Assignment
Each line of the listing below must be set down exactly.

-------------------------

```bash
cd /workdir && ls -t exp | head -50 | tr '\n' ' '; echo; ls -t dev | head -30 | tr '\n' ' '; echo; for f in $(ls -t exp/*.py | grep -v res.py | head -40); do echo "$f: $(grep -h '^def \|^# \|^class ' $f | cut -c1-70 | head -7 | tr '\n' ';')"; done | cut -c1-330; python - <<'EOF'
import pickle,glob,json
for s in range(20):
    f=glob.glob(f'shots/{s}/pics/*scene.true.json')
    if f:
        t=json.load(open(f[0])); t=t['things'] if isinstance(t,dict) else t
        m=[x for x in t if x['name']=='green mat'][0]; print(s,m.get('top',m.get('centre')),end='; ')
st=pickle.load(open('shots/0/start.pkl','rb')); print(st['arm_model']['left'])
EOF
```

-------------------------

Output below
```bash
cd /workdir && ls -t exp | head -50 | tr '\n' ' '; echo; ls -t dev | head -30 | tr '\n' ' '; echo; for f in $(ls -t exp/*.py | grep -v res.py | head -40); do echo "$f: $(grep -h '^def \|^# \|^class ' $f | cut -c1-70 | head -7 | tr '\n' ';')"; done | cut -c1-330; python - <<'EOF'
import pickle,glob,json
for s in range(20):
    f=glob.glob(f'shots/{s}/pics/*scene.true.json')
    if f:
        t=json.load(open(f[0])); t=t['things'] if isinstance(t,dict) else t
        m=[x for x in t if x['name']=='green mat'][0]; print(s,m.get('top',m.get('centre')),end='; ')
st=pickle.load(open('shots/0/start.pkl','rb')); print(st['arm_model']['left'])
EOF
```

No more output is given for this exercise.